Great apparent advance for some melanoma patients. A series in the NY times:
A new kind of cancer therapy, it was tailored to a particular genetic mutation that was driving the disease, and after six years of disappointments his faith in the promise of such a “targeted” approach finally seemed borne out. His collaborators at five other major cancer centers, melanoma clinicians who had tested dozens of potential therapies for their patients with no success, were equally elated.
Once unleashed, however, any cancer seemed to rely on the protein made by a particular mutated gene to fuel its wild growth. In all of the PLX patients, that gene was B-RAF. And whatever the cause, they came to consider themselves, so far as it was possible with what has always been a virtually untreatable cancer, charmed.
More here.
In new results from 31 melanoma patients with the BRAF mutation who were treated with 960mg of PLX4032 twice a day, 64% (14) of the 22 patients who could be evaluated so far met the official criteria for partial response (this involves the diameter of tumours shrinking by at least 30% for at least a month). A further six of the 22 patients also showed a response, but, at the time of the congress presentation, it was too early to say whether the tumours would shrink far enough to meet these criteria.
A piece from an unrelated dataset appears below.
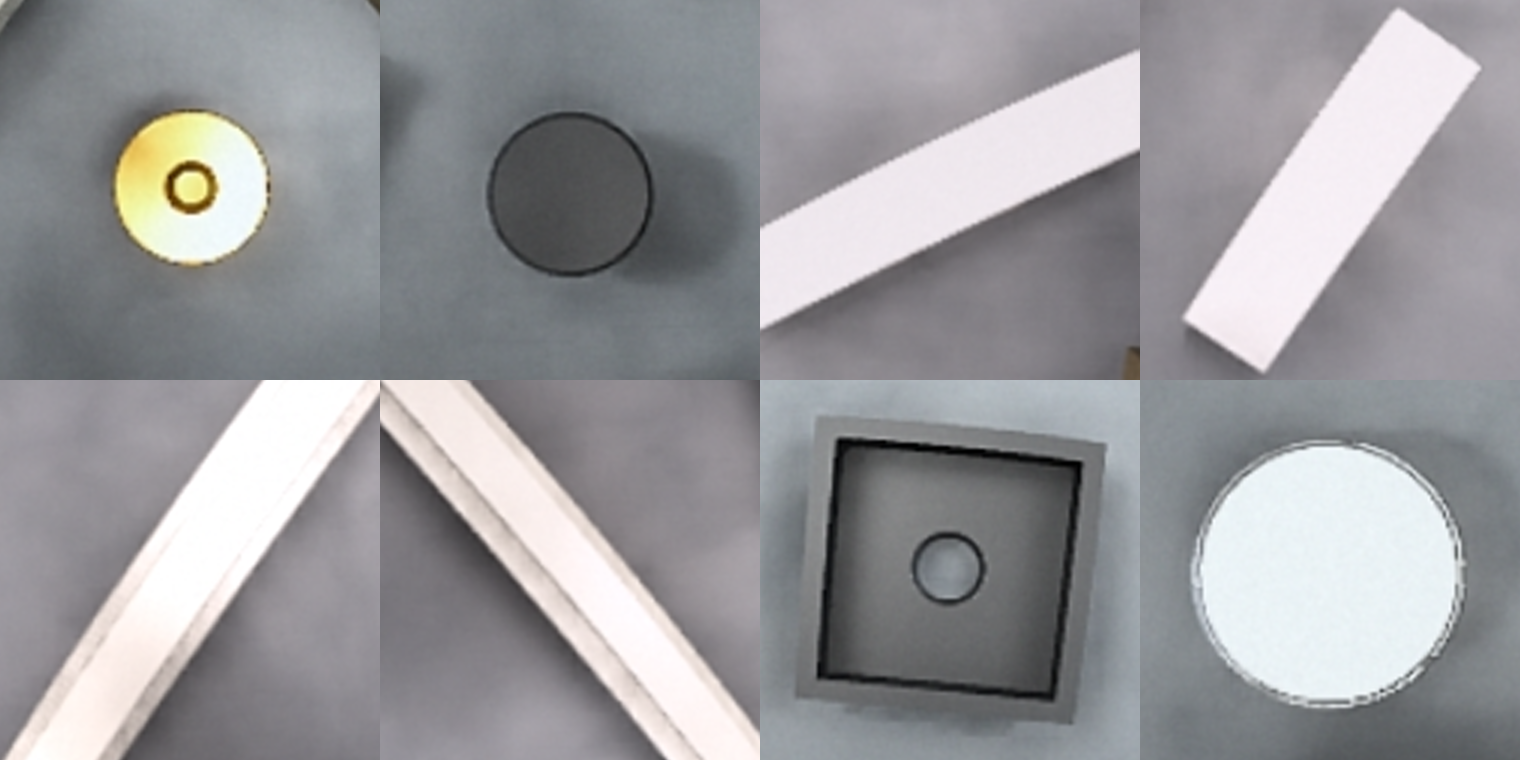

“What makes this treatment different from standard chemotherapy is that standard chemotherapy attacks the machinery involved in cell division; so to stop the cancer cells dividing uncontrollably, most standard chemotherapy aims to block the mechanism of division by interfering directly with DNA replication or with microtubules in the dividing cells. PLX4302 is different because it attacks the genetic programme that is causing the cells to divide uncontrollably, and we think the BRAF mutation is driving that programme. The drug is blocking the genetics of the tumour, rather than trying to interfere with the proliferation of the cells and, as a result, there are fewer side effects, although there are some. We are seeing some pretty dramatic and rapid responses, and they are occurring in sites where we rarely see responses to chemotherapy, such as in the bone.
Medicynical note: Until now melanoma has been refractory to virtually all interventions. This is a real positive step if the responses are durable and life extending–as they seem to be.